To conclude: the nativists reacting to mass immigration in the late nineteenth and early twentieth centuries mentioned above were politically defeated and marginalized (though some paleoconservatives are still noisily active). The New Left, however, though they were supposedly anti-Stalinist, taught and still teach a view of the U.S. that is identical with Stalinist and Nazi anti-American propaganda, for example that “Zionists” control America, and that “institutional racism” still exists under its maleficent aegis, as if a jewified, trigger-happy John Calhoun had just been elected as the President of a slavocracy. Now it is time for a more realistic view of the American past, neither idealizing it nor casting it into the pit.

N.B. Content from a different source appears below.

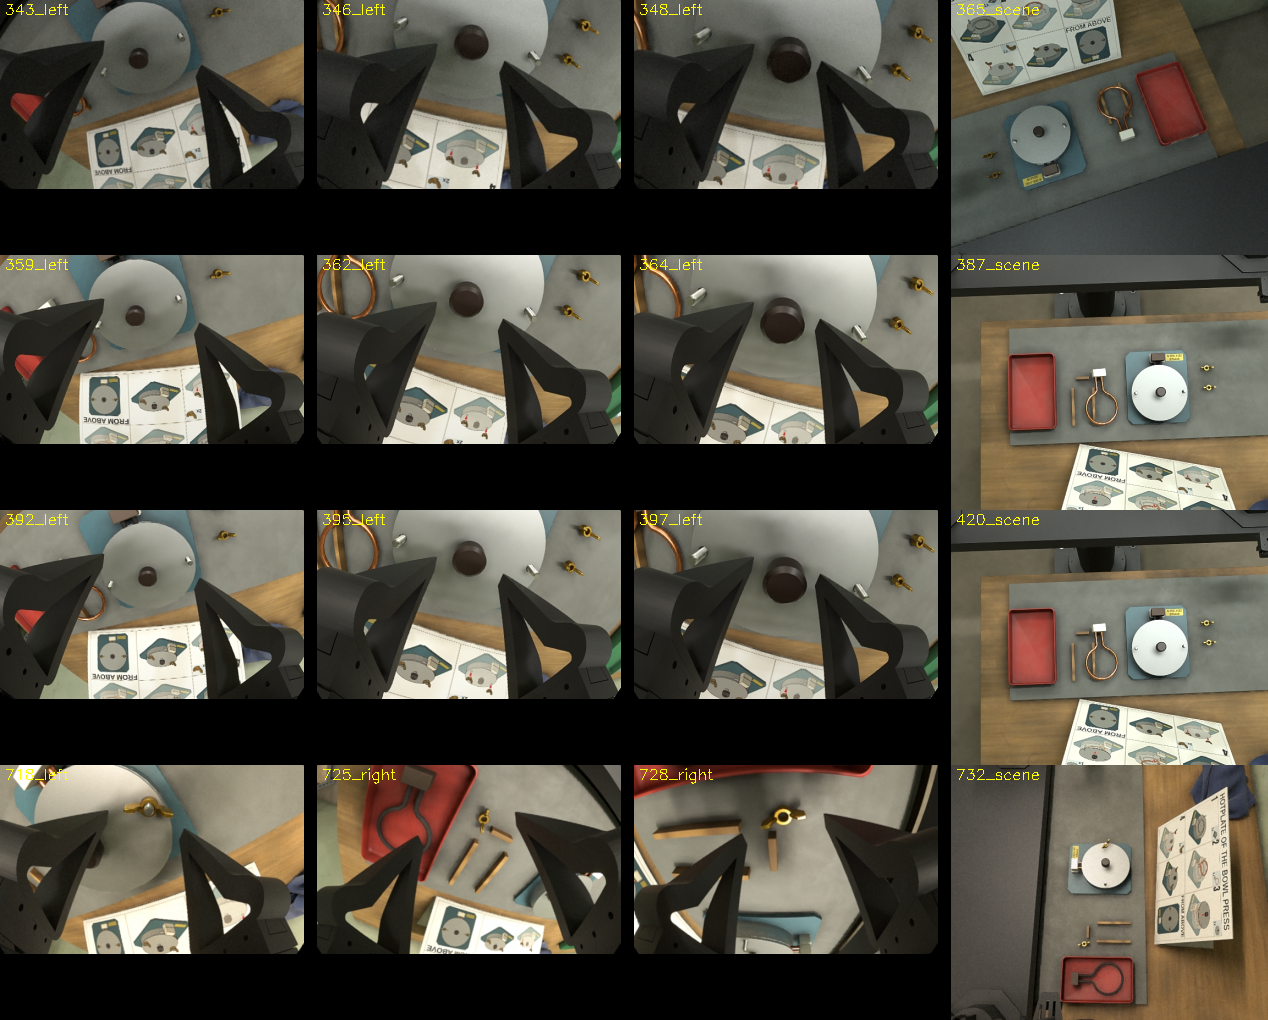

*I left out environmentalism for two reasons: first, it has been infiltrated by communists and/or hippie-ish “deep ecologists”; second, I think the situation is even worse than most think, but then I have a strong science background (was instructed in ecology at Cornell). It is my impression that we don’t know enough about our impact on the environment to press ahead at the industrializing pace we have to date. And if America has failed in this respect, so has the rest of the planet.